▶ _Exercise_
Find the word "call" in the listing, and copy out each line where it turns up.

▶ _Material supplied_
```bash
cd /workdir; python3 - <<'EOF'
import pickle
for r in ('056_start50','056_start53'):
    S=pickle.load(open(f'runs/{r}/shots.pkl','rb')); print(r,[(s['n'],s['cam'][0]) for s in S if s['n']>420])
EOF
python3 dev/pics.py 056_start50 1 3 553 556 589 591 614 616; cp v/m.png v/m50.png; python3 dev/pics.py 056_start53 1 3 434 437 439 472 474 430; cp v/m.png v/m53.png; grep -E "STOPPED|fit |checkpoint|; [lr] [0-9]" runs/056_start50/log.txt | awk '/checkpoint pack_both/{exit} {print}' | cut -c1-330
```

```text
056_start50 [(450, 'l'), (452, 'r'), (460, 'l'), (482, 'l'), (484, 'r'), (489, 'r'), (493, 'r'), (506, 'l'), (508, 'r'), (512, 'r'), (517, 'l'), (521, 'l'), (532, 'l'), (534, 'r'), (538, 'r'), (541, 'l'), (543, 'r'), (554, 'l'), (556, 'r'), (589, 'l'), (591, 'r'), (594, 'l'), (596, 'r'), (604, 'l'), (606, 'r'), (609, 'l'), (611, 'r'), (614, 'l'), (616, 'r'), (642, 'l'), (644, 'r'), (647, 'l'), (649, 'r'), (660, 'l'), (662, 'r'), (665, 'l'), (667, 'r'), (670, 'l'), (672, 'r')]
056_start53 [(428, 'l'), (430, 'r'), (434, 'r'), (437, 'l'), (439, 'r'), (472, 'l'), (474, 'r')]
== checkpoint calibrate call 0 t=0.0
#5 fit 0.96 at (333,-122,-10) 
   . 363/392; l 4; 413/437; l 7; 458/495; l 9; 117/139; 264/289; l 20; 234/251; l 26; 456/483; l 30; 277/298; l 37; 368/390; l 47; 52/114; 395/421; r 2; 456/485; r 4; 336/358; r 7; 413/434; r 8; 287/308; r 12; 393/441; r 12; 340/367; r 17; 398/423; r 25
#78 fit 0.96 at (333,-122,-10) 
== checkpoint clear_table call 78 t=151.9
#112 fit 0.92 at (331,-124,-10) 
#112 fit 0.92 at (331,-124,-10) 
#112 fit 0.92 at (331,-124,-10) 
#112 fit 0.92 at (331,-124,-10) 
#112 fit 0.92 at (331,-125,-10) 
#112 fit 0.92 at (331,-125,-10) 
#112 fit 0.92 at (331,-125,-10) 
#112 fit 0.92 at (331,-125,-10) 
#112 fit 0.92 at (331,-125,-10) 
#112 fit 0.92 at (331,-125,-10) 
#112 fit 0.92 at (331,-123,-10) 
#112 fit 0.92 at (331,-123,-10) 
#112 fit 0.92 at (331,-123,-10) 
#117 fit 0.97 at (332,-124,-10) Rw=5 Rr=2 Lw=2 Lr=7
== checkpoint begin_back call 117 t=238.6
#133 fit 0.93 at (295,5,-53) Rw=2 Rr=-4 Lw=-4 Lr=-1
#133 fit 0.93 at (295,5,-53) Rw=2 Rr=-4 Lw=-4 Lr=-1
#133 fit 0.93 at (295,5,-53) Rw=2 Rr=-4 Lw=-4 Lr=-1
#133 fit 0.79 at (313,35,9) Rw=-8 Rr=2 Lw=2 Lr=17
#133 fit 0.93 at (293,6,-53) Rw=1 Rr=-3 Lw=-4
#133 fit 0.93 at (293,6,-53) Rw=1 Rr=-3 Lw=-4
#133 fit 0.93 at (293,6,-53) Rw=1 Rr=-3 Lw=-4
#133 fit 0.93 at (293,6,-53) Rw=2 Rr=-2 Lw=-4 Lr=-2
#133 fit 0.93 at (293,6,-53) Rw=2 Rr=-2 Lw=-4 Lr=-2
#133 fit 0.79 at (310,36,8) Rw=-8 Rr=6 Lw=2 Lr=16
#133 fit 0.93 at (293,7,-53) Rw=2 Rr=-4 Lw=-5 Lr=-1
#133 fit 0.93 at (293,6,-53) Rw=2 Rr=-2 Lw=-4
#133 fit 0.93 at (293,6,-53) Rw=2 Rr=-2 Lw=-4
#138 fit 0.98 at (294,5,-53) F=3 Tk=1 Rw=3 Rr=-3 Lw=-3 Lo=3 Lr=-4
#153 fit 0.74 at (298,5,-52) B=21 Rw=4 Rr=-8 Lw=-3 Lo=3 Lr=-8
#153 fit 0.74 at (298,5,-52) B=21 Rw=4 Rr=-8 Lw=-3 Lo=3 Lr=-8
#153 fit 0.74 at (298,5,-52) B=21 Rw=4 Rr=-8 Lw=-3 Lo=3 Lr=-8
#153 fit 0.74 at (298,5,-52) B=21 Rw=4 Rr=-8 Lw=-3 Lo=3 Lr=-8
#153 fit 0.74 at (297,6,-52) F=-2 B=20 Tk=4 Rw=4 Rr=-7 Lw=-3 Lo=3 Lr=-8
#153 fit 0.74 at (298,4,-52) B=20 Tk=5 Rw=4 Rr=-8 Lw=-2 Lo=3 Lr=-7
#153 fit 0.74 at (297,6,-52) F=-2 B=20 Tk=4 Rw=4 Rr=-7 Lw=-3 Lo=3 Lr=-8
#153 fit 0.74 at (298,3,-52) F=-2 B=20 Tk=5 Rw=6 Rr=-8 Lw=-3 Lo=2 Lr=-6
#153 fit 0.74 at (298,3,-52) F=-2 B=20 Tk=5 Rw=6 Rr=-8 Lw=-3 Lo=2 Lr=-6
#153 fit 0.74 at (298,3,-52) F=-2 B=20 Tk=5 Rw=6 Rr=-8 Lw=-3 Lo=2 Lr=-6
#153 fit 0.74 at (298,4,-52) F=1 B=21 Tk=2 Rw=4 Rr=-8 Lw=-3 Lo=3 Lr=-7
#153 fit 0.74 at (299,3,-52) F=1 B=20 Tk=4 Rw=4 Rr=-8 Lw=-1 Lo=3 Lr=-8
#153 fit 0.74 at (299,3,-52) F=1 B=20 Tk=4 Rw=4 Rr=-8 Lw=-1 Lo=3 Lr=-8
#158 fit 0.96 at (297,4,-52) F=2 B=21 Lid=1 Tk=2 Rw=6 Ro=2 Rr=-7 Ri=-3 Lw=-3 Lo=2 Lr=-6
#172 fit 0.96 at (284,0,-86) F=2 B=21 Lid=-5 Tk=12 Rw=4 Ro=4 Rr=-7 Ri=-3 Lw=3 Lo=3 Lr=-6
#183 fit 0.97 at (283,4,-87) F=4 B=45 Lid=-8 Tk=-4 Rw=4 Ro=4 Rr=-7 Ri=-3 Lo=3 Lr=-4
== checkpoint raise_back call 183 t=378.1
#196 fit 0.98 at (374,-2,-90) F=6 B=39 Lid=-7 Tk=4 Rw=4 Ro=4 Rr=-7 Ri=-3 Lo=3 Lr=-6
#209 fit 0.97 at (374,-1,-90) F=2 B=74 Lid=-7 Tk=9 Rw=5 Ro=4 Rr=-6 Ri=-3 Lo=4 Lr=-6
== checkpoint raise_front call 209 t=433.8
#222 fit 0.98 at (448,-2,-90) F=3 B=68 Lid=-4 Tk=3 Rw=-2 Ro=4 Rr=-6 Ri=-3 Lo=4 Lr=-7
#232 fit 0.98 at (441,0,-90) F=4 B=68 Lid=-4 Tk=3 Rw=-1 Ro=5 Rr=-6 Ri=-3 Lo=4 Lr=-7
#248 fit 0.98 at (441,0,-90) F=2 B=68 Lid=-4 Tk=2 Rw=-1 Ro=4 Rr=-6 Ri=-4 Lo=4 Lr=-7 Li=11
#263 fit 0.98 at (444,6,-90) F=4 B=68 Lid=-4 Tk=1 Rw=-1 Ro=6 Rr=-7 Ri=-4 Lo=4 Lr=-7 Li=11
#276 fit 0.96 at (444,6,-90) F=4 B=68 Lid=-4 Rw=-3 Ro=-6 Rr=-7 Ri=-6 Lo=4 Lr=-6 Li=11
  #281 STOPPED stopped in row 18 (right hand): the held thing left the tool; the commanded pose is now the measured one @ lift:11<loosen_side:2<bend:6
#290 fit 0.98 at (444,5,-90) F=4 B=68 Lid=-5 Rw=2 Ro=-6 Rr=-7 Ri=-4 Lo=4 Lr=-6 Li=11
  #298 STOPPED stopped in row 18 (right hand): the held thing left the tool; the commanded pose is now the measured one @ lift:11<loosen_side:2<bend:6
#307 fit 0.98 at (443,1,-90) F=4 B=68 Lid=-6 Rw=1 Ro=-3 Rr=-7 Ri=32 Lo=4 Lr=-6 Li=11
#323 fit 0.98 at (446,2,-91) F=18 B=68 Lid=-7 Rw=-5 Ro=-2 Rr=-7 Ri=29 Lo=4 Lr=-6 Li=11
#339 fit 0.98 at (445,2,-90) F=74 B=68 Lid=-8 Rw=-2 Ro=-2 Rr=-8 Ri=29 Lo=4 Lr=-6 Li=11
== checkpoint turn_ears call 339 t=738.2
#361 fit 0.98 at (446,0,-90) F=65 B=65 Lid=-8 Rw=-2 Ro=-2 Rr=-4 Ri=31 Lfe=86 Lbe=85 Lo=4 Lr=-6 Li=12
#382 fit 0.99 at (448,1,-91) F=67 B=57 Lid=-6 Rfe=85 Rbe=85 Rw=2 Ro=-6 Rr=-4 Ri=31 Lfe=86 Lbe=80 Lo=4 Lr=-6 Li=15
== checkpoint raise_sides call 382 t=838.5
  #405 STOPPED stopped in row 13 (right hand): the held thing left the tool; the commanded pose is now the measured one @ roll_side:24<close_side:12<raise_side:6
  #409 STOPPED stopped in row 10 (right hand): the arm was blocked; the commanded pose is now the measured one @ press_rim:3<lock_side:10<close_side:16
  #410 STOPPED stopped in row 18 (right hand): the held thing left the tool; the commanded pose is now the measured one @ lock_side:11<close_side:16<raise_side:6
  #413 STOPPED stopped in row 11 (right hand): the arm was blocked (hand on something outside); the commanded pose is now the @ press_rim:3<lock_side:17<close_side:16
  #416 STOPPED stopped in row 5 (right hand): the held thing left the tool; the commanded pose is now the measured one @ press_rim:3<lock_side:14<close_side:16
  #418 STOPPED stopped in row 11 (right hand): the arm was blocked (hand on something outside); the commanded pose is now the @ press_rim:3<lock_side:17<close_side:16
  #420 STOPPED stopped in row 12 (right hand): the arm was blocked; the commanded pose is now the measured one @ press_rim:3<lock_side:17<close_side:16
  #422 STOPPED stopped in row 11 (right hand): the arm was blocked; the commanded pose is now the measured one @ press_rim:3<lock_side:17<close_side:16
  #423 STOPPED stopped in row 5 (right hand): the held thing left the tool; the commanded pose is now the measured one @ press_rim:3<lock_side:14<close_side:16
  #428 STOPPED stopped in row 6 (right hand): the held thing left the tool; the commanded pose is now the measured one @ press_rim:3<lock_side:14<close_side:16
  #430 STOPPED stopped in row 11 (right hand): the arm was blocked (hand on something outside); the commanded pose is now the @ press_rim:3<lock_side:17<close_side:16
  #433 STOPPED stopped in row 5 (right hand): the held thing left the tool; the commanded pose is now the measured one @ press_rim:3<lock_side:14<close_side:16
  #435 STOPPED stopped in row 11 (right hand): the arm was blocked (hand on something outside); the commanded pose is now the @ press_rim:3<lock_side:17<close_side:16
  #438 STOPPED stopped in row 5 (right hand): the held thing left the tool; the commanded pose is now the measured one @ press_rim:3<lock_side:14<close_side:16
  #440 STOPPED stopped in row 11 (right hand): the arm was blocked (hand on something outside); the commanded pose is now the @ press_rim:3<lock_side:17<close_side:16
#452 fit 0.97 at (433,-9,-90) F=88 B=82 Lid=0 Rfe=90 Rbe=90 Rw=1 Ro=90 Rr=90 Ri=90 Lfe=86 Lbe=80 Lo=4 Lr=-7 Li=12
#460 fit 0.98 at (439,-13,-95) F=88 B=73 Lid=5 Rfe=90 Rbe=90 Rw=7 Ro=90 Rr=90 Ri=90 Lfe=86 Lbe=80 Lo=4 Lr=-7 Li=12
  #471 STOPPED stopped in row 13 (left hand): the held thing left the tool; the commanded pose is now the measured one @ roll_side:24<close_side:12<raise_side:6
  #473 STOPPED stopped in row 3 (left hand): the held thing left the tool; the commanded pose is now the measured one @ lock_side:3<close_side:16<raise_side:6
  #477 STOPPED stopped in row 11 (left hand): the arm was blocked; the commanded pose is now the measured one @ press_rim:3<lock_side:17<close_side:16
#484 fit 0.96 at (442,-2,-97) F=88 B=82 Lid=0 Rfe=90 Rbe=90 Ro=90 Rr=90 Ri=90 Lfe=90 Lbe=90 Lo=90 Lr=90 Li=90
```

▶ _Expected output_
== checkpoint calibrate call 0 t=0.0
== checkpoint clear_table call 78 t=151.9
== checkpoint begin_back call 117 t=238.6
== checkpoint raise_back call 183 t=378.1
== checkpoint raise_front call 209 t=433.8
== checkpoint turn_ears call 339 t=738.2
== checkpoint raise_sides call 382 t=838.5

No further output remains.